I Kissed Dating Goodbye

Author: Joshua Harris

Audience: Adolescent - Adult

Rating: Excellent

This book gives a clear and scriptural analysis of the effects of getting involved in romantic relationships before one is ready to consider marriage. It is written by a young person for young people. I feel that the fellowship is very helpful.

The item I liked best was the fellowship on the "blessing of singleness". Singleness may not seem like a blessing to a young person interested in romance but he or she has probably not considered it carefully. While you young and single you have more freedom than at any other time in your whole life, especially if you can complete your education without going into debt. By that time you go anywhere and do anything. That freedom is a great blessing if you are seeking the Lord and following His leading.

The Lord made most of us so that we need to get married and that is part of His will for our lives. But marriage is not just romance, it involves more responsibility and restriction than a young person has ever known before. Getting married is like getting a ball and chain shackled to one foot and having children is like having another ball and chain on the other foot. We are very blessed if we can trust our marriage to the Lord until we are ready to handle it. One Christian young person I know who insisted on getting married at 16 and ending up getting divorced while still a teenager remarked, "We didn't give ourselves time to grow up."

A young person dreaming about dating and falling in love may not be thinking about marriage at all, at least not in terms of restriction and responsibility. He or she has probably not considered the alternatives either. A short term romance leads to heartbreak and heartache for both. A long term romance that cannot soon lead into courtship and marriage brings in a lot of unnecessary temptations, restrictions and complications. In both cases the happiness is fleeting and the trouble and sorrow lasts longer.

What many young people think of as the other alternative is the most deceptive of all. They think we can be "just friends". Of course, in a general sense we may be friends, but this is where young people often fool themselves. They say that they are just friends and often believe it to be so when a relationship has gone far beyond that. Joshua clearly points out the things that indicate a relationship is moving out of the realm of "just friends" to something more than that. It is very helpful to know where the border is of territory you want to avoid before you cross it unwittingly. For instance, one young sister who angrily told the serving one who was trying to help her, "What's wrong with being friends with a boy?" became pregnant very soon after that. She was only fooling herself and refused to believe that a situation could get out of control until it did.

Parents and serving ones who try to preserve young people from the trouble that youthful inclinations can lead to are expressing their love and concern.
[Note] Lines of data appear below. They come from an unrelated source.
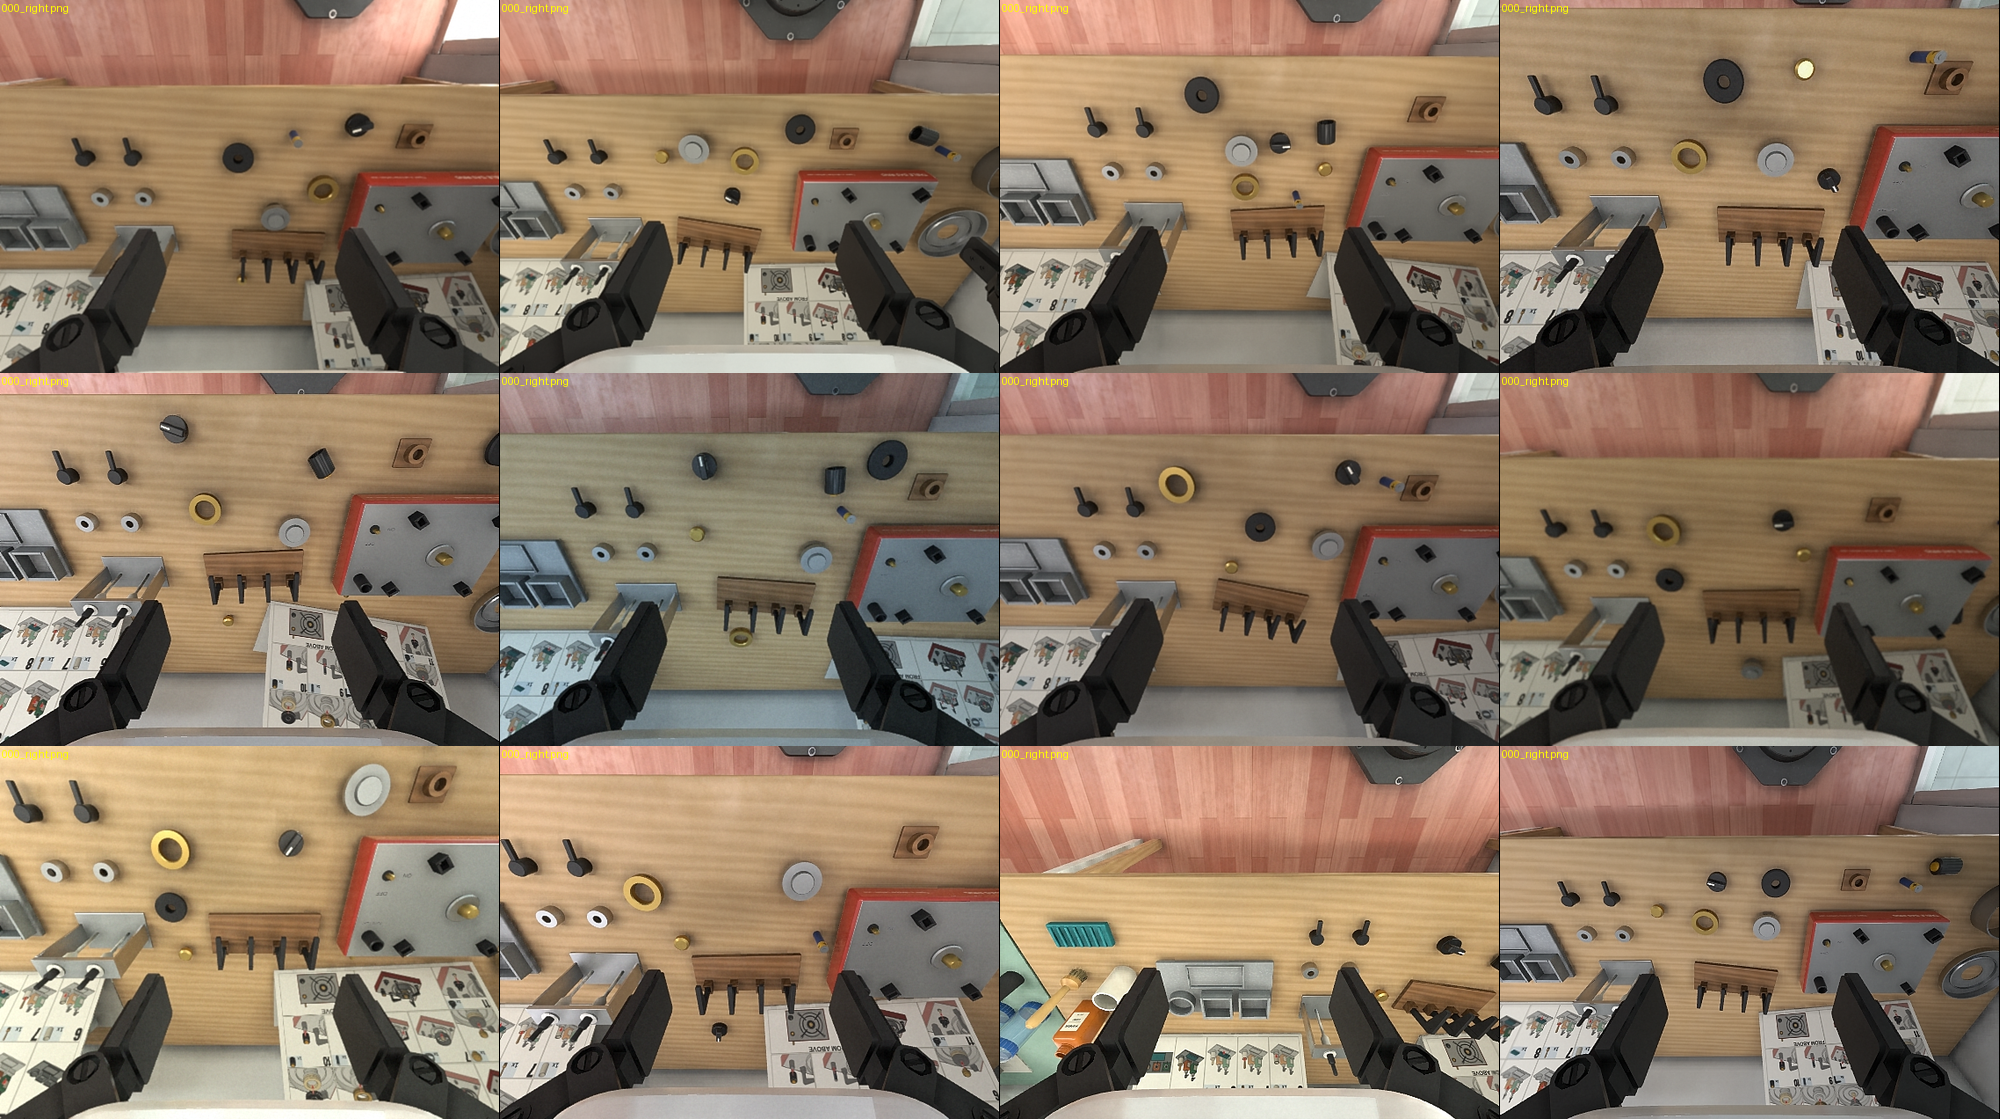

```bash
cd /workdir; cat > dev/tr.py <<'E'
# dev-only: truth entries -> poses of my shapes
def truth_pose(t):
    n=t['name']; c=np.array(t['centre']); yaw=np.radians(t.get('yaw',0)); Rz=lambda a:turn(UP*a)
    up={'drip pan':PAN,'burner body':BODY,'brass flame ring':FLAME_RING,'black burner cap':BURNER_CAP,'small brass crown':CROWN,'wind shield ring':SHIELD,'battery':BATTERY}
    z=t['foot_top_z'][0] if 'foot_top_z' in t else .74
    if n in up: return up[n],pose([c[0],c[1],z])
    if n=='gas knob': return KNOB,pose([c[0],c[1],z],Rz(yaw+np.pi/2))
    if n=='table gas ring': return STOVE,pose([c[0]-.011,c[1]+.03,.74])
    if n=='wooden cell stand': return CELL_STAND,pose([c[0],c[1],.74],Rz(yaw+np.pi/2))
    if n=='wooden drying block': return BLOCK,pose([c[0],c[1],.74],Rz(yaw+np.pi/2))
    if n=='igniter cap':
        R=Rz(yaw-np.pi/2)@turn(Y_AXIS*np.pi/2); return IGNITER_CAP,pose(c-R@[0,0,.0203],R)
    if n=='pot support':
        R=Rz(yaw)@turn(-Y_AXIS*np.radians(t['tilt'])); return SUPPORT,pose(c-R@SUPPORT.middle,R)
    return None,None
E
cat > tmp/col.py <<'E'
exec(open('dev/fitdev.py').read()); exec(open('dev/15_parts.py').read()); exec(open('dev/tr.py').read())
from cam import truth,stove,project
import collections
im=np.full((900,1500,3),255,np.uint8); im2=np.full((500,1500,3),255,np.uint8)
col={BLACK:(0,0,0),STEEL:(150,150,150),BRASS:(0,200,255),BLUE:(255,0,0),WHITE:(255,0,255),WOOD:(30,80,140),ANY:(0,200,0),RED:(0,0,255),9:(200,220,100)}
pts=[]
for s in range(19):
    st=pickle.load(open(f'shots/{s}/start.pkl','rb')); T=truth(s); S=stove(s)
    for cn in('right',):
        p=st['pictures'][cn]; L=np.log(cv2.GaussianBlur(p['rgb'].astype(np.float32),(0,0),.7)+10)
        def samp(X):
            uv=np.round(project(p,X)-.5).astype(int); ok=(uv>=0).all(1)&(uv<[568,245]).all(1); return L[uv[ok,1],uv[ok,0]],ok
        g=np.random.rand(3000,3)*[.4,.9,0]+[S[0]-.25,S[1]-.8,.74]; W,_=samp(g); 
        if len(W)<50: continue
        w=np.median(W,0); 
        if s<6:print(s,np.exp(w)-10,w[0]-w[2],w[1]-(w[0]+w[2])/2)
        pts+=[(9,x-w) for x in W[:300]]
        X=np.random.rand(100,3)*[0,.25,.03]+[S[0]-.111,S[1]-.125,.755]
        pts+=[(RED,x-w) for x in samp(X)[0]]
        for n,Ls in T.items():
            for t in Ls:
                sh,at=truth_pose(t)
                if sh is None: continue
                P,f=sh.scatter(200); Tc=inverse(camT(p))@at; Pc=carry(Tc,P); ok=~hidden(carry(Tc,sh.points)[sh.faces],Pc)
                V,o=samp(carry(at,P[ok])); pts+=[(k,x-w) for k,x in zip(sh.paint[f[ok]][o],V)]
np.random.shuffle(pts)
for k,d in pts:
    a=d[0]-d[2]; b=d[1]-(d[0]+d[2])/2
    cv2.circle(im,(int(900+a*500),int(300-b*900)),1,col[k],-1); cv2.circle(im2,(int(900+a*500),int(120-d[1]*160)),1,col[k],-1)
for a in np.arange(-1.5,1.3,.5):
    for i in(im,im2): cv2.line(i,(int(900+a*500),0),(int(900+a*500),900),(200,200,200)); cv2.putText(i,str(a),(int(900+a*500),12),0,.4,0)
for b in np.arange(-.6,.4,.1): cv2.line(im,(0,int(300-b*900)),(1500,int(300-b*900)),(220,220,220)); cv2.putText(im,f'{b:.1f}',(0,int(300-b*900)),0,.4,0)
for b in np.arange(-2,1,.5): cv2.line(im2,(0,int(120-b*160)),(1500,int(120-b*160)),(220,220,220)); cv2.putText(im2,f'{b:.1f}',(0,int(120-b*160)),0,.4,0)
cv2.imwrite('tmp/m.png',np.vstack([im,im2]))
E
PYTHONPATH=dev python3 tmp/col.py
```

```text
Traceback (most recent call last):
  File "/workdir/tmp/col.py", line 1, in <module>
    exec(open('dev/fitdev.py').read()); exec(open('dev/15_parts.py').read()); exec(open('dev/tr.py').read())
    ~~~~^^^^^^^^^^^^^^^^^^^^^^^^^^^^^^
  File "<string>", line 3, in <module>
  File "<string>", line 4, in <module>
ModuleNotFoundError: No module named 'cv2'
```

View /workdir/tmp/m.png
While it is often true that the parents may not know how to help their children in a good way, it is at least as true that the kids often don't want to be helped because the real help becomes a restriction to the flesh.

I really hope that you would read this book and consider carefully what the author is saying. I wish I had had the opportunity to read it when I was in high school even though I never got involved in a serious relationship. I think it would have helped me pursue the Lord with less distraction.